The tuna cannery was not operational, as it's not tuna season, but we were also able to see where fish meal used in agricultural feed and pet food is made. Past the waste treatment system described above is another cement pit, this one full of fish that did not make the cut for canning. A huge pile, pecked at by  few pathetic looking pelicans, also contains fish entrails, heads, and who knows what else. When the fish meal is being made, this whole mixture is ground up and baked until it is a fine brown powder. It is this process that creates the rank smell that drifts over our campus every afternoon. 

I promise that a less graphic post about whales and research and without even a hint of my environmental food dork bias will come very soon. I'm spending the day tomorrow with 5 and 6 year old brothers and their wonderful grandfather, who comprise my host family for the weekend, so I'm sure I will have lots of stories!

Love and LOTS of hugs, 
Emma

Saturday, February 21, 2009

Aquí estan las Tortugas!

Hola!

This week was our first camping trip, a turtle monitoring trip to Banderitas, an estero north of Puerto San Carlos in Bahía Magdalena. (An estero is like an estuary, but without a freshwater input.) Half the group took the boats to the campsite; I rode in the van, though only half of our route had a road. Off-roading in a 15 passenger van loaded with camping gear is quite an experience, though not for those with weak stomachs...
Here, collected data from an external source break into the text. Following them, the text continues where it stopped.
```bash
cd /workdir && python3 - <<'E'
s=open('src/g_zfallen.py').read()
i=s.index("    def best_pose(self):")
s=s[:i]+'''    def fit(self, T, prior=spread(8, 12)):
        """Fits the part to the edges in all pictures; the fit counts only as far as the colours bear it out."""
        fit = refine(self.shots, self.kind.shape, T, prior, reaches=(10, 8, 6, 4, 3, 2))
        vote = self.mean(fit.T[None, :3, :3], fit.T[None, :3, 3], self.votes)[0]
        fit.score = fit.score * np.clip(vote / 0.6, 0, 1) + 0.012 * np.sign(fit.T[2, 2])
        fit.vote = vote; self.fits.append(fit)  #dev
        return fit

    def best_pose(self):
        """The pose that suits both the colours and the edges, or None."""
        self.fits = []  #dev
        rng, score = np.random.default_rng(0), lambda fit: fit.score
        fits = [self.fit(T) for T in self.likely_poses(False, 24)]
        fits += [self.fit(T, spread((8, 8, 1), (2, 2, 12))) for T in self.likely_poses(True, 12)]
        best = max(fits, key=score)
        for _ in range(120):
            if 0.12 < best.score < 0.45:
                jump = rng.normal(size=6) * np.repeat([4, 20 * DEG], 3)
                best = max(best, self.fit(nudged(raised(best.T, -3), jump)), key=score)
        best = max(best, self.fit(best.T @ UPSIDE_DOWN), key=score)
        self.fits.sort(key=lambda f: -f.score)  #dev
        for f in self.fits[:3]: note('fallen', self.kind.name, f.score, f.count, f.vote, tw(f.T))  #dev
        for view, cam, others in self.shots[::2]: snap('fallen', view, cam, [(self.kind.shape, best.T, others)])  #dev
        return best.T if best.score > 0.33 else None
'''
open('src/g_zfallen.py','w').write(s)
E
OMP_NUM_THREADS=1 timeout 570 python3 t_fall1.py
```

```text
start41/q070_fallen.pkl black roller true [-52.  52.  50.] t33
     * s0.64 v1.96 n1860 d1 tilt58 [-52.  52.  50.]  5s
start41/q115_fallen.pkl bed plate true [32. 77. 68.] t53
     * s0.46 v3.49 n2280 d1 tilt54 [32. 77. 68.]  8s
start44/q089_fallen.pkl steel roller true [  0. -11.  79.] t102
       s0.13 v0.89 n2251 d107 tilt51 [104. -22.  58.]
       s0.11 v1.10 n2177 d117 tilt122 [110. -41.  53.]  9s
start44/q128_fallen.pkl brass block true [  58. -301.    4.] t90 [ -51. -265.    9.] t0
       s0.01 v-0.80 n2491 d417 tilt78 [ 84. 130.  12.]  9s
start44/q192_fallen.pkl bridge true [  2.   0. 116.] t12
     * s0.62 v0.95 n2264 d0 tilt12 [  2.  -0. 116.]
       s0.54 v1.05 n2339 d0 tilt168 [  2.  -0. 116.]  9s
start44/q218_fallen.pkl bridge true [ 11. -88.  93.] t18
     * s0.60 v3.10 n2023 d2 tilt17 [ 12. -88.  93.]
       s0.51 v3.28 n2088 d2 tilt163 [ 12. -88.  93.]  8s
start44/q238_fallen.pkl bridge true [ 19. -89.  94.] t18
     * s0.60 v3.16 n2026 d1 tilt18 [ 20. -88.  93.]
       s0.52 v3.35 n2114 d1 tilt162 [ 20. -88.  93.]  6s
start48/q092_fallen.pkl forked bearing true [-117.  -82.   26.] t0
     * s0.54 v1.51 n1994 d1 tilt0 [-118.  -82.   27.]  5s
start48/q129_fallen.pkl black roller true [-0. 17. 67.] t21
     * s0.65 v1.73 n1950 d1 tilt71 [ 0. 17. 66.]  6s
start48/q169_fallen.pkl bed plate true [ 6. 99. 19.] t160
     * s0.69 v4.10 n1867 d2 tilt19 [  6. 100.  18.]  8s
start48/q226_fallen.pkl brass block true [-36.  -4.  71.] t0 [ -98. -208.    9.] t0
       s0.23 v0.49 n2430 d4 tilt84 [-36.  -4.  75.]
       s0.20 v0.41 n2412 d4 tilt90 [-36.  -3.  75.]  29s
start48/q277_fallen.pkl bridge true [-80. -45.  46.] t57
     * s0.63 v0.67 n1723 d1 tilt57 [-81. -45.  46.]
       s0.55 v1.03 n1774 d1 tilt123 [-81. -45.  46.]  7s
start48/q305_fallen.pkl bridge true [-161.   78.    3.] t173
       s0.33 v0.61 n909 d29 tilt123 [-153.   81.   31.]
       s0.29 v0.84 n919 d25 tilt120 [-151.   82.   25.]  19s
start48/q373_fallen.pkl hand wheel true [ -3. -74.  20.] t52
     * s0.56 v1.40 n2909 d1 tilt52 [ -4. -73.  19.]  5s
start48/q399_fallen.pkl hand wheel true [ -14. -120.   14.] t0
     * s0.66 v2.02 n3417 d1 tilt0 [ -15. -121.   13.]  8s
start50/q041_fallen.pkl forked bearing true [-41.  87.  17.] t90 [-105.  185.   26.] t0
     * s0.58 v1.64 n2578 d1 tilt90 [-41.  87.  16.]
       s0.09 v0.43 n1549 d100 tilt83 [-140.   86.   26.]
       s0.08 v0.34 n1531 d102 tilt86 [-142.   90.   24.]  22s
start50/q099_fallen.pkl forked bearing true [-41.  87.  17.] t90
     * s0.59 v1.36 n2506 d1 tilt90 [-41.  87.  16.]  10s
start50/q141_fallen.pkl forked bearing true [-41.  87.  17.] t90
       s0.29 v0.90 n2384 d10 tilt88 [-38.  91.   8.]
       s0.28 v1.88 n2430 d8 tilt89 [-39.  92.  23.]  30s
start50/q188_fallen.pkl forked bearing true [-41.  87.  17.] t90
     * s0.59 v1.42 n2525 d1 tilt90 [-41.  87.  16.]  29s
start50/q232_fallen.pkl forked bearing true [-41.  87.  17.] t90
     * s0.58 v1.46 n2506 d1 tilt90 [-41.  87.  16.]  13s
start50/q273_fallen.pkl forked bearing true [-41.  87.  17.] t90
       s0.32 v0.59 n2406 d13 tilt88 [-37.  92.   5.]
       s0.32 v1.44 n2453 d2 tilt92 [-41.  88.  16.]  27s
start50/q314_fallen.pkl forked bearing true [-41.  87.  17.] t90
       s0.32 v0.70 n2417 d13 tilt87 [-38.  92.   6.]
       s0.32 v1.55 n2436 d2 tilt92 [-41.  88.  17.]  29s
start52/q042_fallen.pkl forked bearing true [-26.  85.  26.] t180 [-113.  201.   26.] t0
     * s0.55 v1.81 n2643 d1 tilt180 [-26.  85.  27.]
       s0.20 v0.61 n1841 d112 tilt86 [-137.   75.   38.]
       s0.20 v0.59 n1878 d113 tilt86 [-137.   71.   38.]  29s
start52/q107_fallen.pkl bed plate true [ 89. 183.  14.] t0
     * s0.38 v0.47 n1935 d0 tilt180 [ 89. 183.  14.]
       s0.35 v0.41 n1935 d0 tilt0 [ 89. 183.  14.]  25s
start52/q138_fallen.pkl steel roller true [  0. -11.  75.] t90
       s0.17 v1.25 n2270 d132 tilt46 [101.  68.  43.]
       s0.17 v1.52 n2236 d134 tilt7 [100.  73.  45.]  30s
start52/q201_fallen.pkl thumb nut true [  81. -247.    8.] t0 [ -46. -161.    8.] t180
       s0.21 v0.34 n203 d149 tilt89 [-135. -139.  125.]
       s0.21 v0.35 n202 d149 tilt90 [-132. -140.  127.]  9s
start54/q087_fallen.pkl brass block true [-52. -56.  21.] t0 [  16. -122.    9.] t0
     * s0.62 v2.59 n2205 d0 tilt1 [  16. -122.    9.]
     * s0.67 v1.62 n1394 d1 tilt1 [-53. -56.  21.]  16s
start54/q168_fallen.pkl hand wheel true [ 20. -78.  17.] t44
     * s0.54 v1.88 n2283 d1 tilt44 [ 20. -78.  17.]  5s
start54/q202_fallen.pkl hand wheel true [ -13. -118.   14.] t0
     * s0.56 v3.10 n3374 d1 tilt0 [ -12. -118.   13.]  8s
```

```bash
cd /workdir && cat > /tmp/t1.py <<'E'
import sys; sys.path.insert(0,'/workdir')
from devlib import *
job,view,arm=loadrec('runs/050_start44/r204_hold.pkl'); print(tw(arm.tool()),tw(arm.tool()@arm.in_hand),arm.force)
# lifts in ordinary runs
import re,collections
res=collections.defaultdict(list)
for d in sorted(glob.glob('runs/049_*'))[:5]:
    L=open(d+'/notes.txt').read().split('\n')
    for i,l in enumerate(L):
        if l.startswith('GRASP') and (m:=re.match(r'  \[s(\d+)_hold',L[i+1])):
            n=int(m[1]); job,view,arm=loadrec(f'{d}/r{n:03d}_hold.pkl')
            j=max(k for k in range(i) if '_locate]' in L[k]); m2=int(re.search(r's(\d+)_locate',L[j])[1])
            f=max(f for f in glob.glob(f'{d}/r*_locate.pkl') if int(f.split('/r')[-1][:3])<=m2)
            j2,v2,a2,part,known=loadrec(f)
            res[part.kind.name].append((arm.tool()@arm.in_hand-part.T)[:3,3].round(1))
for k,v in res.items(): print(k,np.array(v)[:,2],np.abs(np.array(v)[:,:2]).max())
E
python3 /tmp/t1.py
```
Our campsite was beautiful, on the dunes, perched above the ocean; the desert reached down to the water, with only a narrow band of mangroves acting as a transition zone.


Sea turtles, as you may remember from Finding Nemo, live a very long time (>100 years!) Age is determined based on carapace (shell) length, and they're not considered adults until they have reached about 75 cm (about 2.5 feet). At a growth rate of ~2 cm/ year, turtles do not reach maturity until they are in their 30's. As juveniles, they live in bays like Bahía Magdalena and feed on sea grasses and algae for 20-30 years. For years, SFS has been monitoring the sea turtle population in the area, working with other organizations and research institutions in Baja to gather as much data as possible for the species. The more we know, the better we will be able to protect the species and their habitat, which is threatened by by-catch in fisheries (see post about J. Nichols' work with Grupo Turtugero) and illegal poaching.

In order to monitor the turtles, we set up nets to catch them. We then measure, weigh, and take a small skin sample from them, note any identifying characteristics, and photograph them before tagging their back flippers with a small metal tag containing a unique number. Tagging allows us to measure turtle growth over time and see how long the turtles stay in the bay. The tags go through the back flippers, and are no more intrusive or painful than an ear piercing. Basically, they are a piercing. Often, SFS will also be given the tags of turtles that have been killed, which is sad but also gives us information about the turtles.  On this trip, the nets were set up for 12 hours--from 6-ish pm to 6:30ish am, and checked every two hours to make sure that the turtles don't drown or hurt themselves.  In small, sleepy groups, we left camp for 4 hour shifts throughout the night: from 8-midnight, midnight-4am, and 4-6:30am.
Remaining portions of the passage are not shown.